Showing posts with label Moods. Show all posts
Showing posts with label Moods. Show all posts

Friday, January 11, 2008

Loosing Focus

This has been a long stressful week and it has caused me to lost my focus, my excitement, my enthusiasium. I know I have lots to get done but I don't want to do it. My shoulders hurt and I want to go to bed. I don't want to go out and sale Girl Scout cookies, I don't want to go purchase things for Sunday School, and I don't want to plan more activities - girl scout or church. I just want to be. That is me today: flustrated and unfocused.

One of my dearest and best friends called me this morning and she was soooo excited.

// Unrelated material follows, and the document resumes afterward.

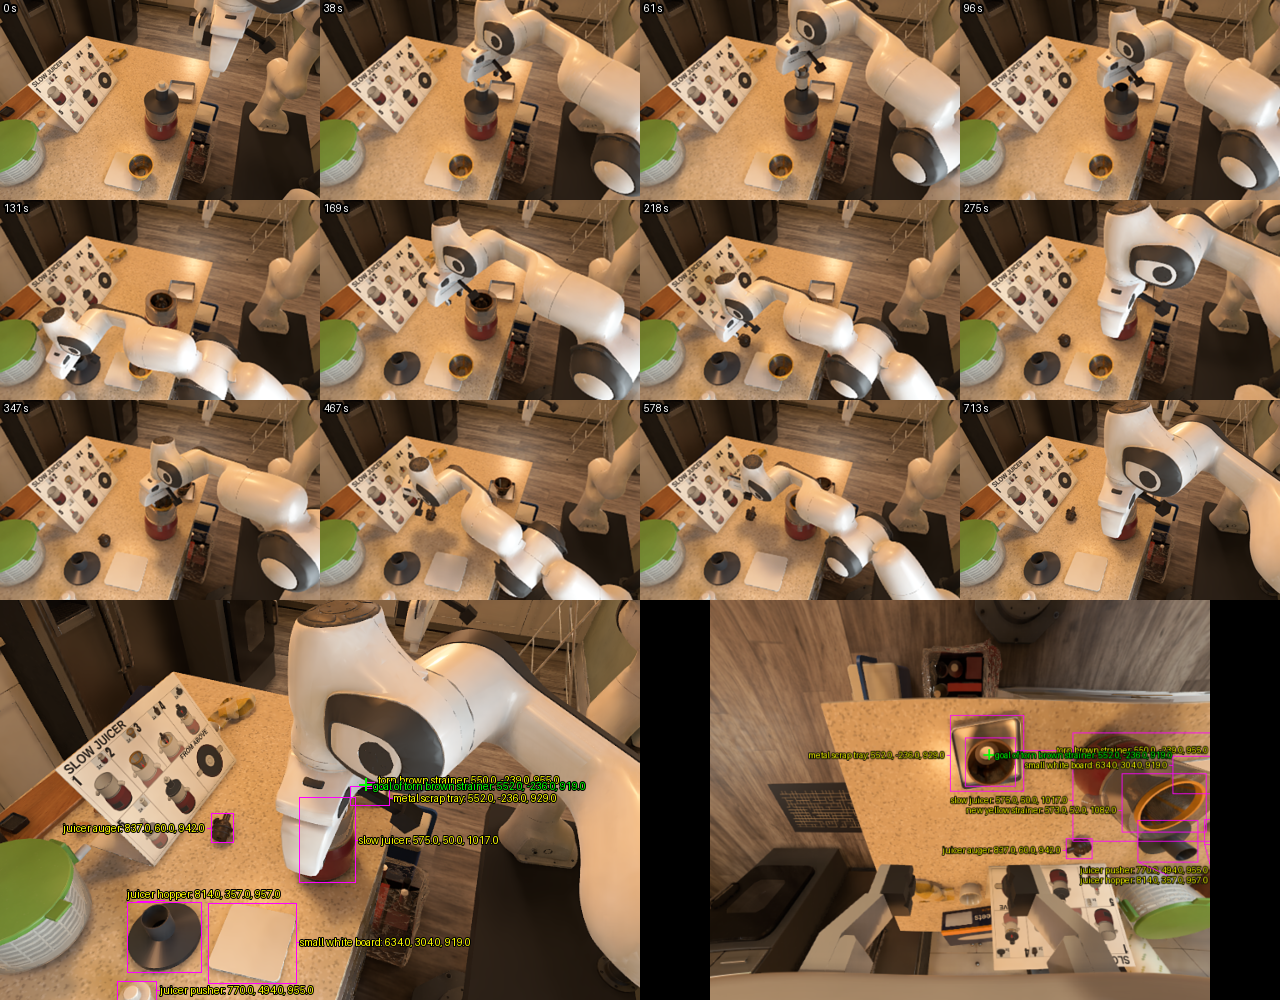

She has been gone all week at a conference and she is fired up about what she learned and wants to spread the word. (Which I'm very glad for and support her 100%) I just am not excited to hear it. Not that it is her or the subject, it's just me. I don't like being this way because I support her work and her enthusiasium, I just wish I had it too. She wanted to get together this afternoon and normally if she has been gone as much as she has I'm right there. Drop everthing, reschedule, There. But today when she ask, I just couldn't and it has been eating at me since I got off the phone. I'm not a put my friends at arms length type person. I'm the hug, high fives, support beyond any cost type. This mood has got to go.

Tuesday, June 26, 2007

Bitchology

I received this from a friend this morning and it fits today so I'm posting it here. I don't know the author of this but I would like to thank her, whom ever she may be. I'm with you, sister.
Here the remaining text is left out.